За первым стояло лекарское заключение, проверенные полицией обстоятельства, наконец, несколько свидетелей, за вторым ничего. И тем не менее, даже не пытаясь спасти чести мундира – как-никак разрешение на похороны было подписано им же самим! – Шульгин 1-й яростно добивается меры редчайшей и ответственнейшей: а что, если новое вскрытие даст отрицательный результат?
На следующий день после обращения к Филарету у Алябьева, Шатилова, Давыдова и Глебова отбирается подписка о невыезде. 14 марта происходит эксгумация. Действие, которое всегда производится если не втайне, то, во всяком случае, в специальном помещении и в присутствии самого узкого круга профессионально причастных лиц, превращается с ведома и по желанию полиции во всенародное зрелище. Первый и единственный раз в истории Москвы.
Главный помощник Шульгина 1-го, не уступающий ему в ретивости и службистском рвении, полицмейстер А. П. Ровинский приглашает – иного определения не найти – присутствовать всех желающих.

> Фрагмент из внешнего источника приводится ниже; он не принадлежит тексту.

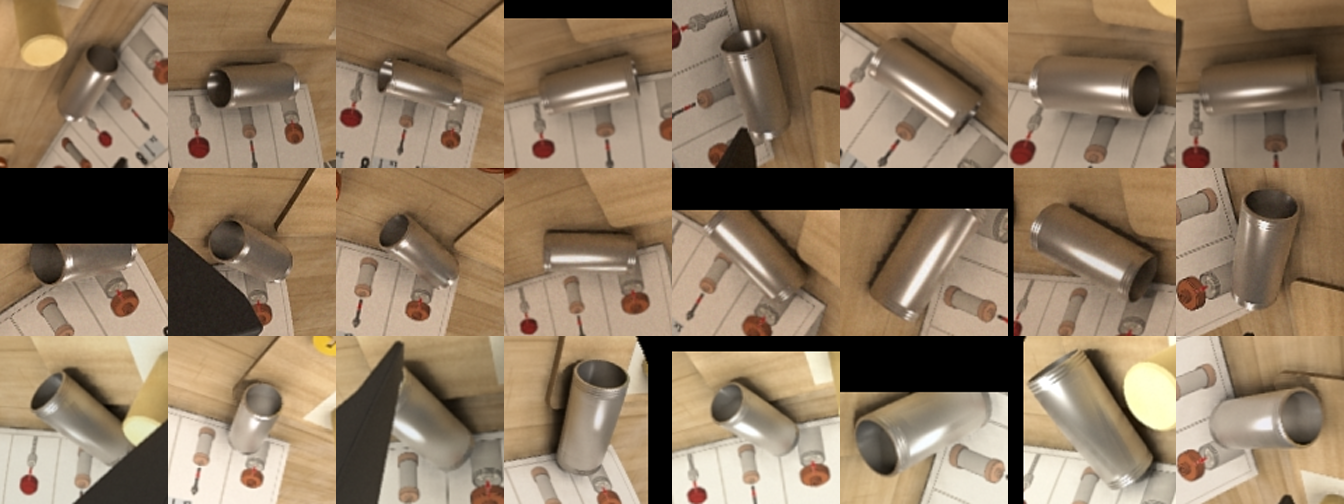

Вскрытие будет происходить среди бела дня, в самом Симоновом монастыре – особо оговоренное Филаретом или специально подсказанное ему свыше условие – при гостеприимно открытых воротах. Никаких ограничений для входа полицией установлено не было.
Сколько их нашлось любопытствующих, жадных до всяких зрелищ? «Не сотни, но, может быть, тысячи, – напишет под свежим впечатлением случившегося Екатерина Александровна Алябьева, – были зрителями сего необыкновенного, ужасного и жалостного зрелища, разнесшегося тотчас по стогнам столицы с ожидаемою баснею».
Сестра композитора была права. Вне зависимости от результатов вскрытия молва должна была объявить участников прощального обеда в Леонтьевском убийцами. Полиция, со своей стороны, не могла допустить благоприятных для обвиняемых результатов – слишком сложным оказалось бы в таком случае положение Шульгина 1-го.
Меры предосторожности были предусмотрены: производившего вскрытие прозектора не привели, как того требовала процедура, к присяге, и – главное – ему не дали подписать протокол. Может быть, потому, что он на это бы и не согласился? Так или иначе, ото всего можно было отказаться, все поставить под сомнение. Путь для слухов, обывательских сплетен и вымыслов был свободен.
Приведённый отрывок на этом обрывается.